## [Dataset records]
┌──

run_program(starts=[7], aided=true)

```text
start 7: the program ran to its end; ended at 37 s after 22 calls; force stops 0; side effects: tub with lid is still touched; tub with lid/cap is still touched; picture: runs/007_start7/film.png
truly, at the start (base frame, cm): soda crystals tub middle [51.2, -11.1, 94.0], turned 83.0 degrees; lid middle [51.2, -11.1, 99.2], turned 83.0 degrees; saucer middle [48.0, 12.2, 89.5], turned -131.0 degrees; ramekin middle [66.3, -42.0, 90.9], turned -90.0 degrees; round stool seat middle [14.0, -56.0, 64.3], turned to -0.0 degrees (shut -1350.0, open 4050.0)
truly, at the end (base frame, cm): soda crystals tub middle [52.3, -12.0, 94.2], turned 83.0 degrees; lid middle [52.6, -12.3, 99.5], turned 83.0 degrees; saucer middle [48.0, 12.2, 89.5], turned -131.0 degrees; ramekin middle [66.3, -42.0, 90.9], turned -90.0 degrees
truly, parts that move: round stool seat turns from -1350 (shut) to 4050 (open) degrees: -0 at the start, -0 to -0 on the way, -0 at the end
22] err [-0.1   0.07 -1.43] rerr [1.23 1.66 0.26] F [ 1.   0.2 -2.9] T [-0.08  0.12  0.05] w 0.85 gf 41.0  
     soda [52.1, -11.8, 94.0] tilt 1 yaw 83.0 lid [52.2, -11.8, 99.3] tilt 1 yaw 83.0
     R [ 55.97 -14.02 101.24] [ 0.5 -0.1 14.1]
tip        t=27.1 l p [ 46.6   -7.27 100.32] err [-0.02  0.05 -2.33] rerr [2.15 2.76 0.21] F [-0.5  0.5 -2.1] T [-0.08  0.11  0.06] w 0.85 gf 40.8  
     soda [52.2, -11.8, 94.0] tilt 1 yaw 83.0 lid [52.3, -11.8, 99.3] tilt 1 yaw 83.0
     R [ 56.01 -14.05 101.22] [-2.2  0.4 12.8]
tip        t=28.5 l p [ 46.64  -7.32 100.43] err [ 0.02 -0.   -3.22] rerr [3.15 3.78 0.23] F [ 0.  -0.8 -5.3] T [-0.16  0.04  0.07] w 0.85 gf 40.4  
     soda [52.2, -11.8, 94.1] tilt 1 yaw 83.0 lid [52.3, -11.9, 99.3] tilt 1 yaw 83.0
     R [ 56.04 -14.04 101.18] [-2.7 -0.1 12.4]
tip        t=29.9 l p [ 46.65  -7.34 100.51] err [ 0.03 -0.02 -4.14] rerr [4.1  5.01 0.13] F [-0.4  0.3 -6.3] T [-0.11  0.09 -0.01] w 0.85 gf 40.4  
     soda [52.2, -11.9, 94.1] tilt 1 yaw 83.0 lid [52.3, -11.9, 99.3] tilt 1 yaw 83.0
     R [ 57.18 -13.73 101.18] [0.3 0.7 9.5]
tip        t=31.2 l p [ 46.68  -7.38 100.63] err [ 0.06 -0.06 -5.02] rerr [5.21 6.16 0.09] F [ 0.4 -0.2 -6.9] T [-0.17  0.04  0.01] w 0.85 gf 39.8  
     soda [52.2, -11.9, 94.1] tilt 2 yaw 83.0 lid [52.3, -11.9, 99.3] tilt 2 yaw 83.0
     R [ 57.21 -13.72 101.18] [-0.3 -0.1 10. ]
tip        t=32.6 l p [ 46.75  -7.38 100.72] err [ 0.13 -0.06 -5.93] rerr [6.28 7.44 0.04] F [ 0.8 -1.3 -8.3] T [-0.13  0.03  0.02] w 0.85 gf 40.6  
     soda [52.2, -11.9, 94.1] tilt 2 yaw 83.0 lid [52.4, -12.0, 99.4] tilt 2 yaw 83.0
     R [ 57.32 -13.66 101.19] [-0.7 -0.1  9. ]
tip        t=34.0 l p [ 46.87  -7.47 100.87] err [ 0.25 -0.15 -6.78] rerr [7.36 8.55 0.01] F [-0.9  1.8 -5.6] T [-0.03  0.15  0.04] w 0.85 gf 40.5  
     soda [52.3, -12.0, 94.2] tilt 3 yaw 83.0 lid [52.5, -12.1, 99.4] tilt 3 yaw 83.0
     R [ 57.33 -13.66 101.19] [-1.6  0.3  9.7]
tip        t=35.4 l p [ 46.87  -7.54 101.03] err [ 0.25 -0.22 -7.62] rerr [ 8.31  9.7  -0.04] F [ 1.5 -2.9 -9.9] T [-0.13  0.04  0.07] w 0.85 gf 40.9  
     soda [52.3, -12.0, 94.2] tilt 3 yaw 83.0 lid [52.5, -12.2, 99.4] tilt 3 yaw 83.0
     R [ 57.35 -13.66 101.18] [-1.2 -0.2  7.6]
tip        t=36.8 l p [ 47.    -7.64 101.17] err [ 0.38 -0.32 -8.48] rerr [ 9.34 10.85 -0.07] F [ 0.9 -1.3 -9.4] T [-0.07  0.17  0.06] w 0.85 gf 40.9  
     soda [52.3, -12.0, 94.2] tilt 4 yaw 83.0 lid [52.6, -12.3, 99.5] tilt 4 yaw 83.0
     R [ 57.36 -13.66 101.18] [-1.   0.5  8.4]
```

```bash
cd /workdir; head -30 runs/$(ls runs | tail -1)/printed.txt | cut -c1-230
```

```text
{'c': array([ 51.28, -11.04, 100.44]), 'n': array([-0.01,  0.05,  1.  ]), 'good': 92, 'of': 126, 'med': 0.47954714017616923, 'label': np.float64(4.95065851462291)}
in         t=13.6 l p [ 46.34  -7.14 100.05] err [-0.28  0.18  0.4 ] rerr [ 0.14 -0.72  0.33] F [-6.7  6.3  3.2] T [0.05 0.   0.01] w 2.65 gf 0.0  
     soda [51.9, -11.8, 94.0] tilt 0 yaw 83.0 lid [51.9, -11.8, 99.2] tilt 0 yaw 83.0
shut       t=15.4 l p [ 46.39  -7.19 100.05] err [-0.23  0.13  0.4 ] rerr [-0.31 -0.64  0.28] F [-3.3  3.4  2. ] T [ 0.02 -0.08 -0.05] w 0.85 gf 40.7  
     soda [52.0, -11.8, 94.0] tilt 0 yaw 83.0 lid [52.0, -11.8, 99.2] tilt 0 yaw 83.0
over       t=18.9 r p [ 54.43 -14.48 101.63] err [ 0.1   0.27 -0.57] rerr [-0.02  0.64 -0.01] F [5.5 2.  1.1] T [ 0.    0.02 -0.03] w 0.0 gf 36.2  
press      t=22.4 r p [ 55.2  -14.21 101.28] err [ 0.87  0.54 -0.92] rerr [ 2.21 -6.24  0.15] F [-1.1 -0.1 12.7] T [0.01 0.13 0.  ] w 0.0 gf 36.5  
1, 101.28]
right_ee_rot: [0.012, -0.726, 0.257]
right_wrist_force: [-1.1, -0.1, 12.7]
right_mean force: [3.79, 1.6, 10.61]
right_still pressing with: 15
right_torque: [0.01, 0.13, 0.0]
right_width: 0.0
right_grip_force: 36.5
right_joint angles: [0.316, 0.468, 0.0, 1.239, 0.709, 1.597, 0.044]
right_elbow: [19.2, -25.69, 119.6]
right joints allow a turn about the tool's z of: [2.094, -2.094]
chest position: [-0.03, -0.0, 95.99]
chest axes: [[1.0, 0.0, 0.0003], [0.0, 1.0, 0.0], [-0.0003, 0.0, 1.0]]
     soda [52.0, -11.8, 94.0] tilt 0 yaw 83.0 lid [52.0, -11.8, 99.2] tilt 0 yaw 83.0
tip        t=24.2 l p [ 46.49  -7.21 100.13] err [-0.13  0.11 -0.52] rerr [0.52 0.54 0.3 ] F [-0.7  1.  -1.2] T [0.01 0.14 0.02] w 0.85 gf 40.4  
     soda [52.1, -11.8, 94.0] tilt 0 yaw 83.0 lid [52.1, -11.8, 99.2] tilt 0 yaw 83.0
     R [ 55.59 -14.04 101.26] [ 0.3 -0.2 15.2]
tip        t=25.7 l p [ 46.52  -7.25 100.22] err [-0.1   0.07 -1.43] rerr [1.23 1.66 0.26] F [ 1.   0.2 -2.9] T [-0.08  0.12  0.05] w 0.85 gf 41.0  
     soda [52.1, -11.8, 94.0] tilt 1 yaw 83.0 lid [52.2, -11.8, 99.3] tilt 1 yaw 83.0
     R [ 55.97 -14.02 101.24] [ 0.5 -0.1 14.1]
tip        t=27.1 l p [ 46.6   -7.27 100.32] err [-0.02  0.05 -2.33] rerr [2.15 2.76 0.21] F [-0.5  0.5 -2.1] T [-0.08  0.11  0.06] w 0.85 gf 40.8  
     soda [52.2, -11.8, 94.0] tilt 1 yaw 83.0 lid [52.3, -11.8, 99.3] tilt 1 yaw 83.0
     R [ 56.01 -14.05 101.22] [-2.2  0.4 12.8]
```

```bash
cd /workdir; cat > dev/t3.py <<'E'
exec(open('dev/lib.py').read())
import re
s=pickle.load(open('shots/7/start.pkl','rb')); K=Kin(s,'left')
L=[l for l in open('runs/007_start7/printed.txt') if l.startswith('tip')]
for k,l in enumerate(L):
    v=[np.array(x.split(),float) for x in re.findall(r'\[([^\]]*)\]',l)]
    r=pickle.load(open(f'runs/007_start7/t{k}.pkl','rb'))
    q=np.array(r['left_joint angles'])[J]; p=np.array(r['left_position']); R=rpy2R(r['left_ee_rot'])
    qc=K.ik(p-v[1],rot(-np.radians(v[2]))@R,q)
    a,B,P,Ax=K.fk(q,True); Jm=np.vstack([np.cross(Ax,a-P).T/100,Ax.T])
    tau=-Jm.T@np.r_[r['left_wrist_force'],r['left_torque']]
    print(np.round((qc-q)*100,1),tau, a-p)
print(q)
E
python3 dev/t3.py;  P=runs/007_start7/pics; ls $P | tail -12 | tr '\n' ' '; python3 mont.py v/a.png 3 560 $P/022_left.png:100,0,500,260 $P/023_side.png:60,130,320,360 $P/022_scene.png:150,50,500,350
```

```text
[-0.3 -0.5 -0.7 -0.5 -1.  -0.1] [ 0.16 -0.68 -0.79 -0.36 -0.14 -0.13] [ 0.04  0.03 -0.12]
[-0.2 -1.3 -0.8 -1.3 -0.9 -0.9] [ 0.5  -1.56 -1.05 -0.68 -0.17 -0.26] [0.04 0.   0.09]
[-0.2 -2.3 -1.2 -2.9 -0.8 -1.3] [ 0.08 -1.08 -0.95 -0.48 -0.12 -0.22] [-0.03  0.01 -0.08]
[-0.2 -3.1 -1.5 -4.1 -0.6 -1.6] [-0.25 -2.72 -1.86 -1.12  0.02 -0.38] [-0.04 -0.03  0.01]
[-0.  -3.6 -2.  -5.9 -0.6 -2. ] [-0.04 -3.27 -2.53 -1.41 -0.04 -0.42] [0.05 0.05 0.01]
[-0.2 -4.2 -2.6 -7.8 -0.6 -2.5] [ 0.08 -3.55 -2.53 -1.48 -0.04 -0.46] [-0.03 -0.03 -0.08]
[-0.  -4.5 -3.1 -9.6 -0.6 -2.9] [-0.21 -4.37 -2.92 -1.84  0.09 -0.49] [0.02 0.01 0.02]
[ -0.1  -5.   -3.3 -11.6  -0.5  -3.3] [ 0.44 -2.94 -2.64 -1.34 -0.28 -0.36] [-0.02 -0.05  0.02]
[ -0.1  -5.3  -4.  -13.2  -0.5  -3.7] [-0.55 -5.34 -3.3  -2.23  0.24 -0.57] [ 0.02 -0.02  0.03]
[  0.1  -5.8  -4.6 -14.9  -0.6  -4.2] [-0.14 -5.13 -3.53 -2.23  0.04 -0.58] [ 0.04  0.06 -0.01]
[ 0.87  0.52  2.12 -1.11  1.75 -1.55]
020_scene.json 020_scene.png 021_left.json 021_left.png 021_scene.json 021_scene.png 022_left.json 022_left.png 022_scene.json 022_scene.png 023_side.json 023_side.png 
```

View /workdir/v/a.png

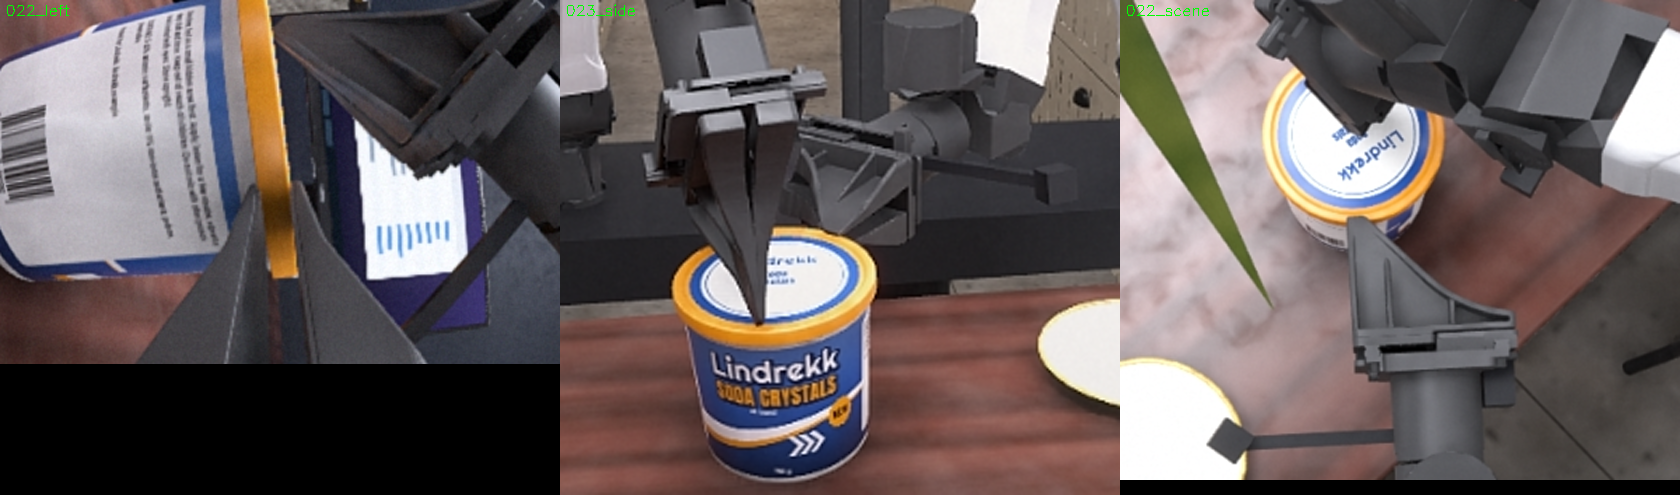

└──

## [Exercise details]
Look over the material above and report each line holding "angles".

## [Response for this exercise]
right_joint angles: [0.316, 0.468, 0.0, 1.239, 0.709, 1.597, 0.044]
    q=np.array(r['left_joint angles'])[J]; p=np.array(r['left_position']); R=rpy2R(r['left_ee_rot'])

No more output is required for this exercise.